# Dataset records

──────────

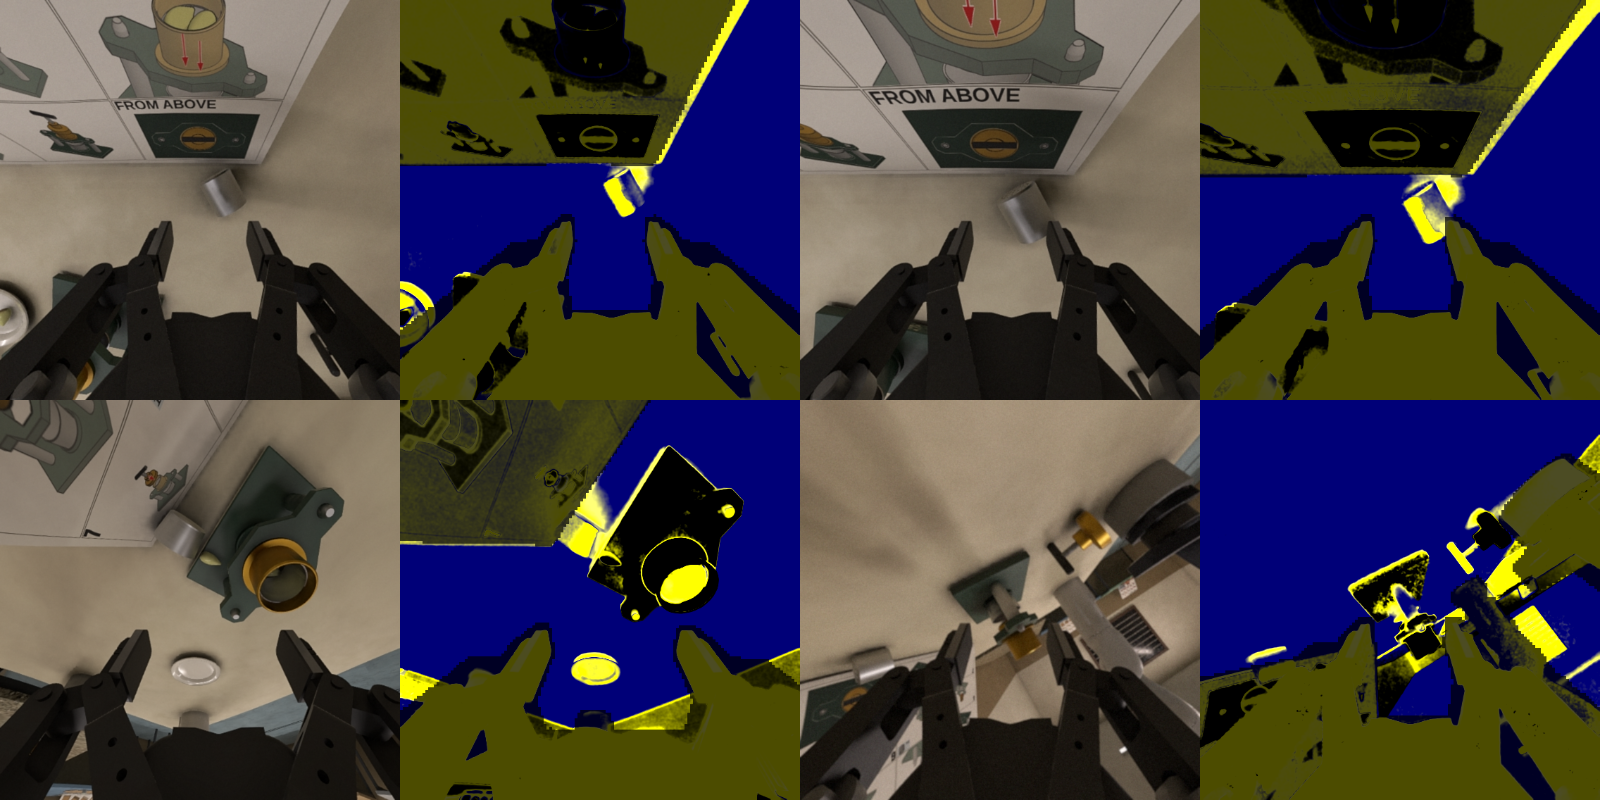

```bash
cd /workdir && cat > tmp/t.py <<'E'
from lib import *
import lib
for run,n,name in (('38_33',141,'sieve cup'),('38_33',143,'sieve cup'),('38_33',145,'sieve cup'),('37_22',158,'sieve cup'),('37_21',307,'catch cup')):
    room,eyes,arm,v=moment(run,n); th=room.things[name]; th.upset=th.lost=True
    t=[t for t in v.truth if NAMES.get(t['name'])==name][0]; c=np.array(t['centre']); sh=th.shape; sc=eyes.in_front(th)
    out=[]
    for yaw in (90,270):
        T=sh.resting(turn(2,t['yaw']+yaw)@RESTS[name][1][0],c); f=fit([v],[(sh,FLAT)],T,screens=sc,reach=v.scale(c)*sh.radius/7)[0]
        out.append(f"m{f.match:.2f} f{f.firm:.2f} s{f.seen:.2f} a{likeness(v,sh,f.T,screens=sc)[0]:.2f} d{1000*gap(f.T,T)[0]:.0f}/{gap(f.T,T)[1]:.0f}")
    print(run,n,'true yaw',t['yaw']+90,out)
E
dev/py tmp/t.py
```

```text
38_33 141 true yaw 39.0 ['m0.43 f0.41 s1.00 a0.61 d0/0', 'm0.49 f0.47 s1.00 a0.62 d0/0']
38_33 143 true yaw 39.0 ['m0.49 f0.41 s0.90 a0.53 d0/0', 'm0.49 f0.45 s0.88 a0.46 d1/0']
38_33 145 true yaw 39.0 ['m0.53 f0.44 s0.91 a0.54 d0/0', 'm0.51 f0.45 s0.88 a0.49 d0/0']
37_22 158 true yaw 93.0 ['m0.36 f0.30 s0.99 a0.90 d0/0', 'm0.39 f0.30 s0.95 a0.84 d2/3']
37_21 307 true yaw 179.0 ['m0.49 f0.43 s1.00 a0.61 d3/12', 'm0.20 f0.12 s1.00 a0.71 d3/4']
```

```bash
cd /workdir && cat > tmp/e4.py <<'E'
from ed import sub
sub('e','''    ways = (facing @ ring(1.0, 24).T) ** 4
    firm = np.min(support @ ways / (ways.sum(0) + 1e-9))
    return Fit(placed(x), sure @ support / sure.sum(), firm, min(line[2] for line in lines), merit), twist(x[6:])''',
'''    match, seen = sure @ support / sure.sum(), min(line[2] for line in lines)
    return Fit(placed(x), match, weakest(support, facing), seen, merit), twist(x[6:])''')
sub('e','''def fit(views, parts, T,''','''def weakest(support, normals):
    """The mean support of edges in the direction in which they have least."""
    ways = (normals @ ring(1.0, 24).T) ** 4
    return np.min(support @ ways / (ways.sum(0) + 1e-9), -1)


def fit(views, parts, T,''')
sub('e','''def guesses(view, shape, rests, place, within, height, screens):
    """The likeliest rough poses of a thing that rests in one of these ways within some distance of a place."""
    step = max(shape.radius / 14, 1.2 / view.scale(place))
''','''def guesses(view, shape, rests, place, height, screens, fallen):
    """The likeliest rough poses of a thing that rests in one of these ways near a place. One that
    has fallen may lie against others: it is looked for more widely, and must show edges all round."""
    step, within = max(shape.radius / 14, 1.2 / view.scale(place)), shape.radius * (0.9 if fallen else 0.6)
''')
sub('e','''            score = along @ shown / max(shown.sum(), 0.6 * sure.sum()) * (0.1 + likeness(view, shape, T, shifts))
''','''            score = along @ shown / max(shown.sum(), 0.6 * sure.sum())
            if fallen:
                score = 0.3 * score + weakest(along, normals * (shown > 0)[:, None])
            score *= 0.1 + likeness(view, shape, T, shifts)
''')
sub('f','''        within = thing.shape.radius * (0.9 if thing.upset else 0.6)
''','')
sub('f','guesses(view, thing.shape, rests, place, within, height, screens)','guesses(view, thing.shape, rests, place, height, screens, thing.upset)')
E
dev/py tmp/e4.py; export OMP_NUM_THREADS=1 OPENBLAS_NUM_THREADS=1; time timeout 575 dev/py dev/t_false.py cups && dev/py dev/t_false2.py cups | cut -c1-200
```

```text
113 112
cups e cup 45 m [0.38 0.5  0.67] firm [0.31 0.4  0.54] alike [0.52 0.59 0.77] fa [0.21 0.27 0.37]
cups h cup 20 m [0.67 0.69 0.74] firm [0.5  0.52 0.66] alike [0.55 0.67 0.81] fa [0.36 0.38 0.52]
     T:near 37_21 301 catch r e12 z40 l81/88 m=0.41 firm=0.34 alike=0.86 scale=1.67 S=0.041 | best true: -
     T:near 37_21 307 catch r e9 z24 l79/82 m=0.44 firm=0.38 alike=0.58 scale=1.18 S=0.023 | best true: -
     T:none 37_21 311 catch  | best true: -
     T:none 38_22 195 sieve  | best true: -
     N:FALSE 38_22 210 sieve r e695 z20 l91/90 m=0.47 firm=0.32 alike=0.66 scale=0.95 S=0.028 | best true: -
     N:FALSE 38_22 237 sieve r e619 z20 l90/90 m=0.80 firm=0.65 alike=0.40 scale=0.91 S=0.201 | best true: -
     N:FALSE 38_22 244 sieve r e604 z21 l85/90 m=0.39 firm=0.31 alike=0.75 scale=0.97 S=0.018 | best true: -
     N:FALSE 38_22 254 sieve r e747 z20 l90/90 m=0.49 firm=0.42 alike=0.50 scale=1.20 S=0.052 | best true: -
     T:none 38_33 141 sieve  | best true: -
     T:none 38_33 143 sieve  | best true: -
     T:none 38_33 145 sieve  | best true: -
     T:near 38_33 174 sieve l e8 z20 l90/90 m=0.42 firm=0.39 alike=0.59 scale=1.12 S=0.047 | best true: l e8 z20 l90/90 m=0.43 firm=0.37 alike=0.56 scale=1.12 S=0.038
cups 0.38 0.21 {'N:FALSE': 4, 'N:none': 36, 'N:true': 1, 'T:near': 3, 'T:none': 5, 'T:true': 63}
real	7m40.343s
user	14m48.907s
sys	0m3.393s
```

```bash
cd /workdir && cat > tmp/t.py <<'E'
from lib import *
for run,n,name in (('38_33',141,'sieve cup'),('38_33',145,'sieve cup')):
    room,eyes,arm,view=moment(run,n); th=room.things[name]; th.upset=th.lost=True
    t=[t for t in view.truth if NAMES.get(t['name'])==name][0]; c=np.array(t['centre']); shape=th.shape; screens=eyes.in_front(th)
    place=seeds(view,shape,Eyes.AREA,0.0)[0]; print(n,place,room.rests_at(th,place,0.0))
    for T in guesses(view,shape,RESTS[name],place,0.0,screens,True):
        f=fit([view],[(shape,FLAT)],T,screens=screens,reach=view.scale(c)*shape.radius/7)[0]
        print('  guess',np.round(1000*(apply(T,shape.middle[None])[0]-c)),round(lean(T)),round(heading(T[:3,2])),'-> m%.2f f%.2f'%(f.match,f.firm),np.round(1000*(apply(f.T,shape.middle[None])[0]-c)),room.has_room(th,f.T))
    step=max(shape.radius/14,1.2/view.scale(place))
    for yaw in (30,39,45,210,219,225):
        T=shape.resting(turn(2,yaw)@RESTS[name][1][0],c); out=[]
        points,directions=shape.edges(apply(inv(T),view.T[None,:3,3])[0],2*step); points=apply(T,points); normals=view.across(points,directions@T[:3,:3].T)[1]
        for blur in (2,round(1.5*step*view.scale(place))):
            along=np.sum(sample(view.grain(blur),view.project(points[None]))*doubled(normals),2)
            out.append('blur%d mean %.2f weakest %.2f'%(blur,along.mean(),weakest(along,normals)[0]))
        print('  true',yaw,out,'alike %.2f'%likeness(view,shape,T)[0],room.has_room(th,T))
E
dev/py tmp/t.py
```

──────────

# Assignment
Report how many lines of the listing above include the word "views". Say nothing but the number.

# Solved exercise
2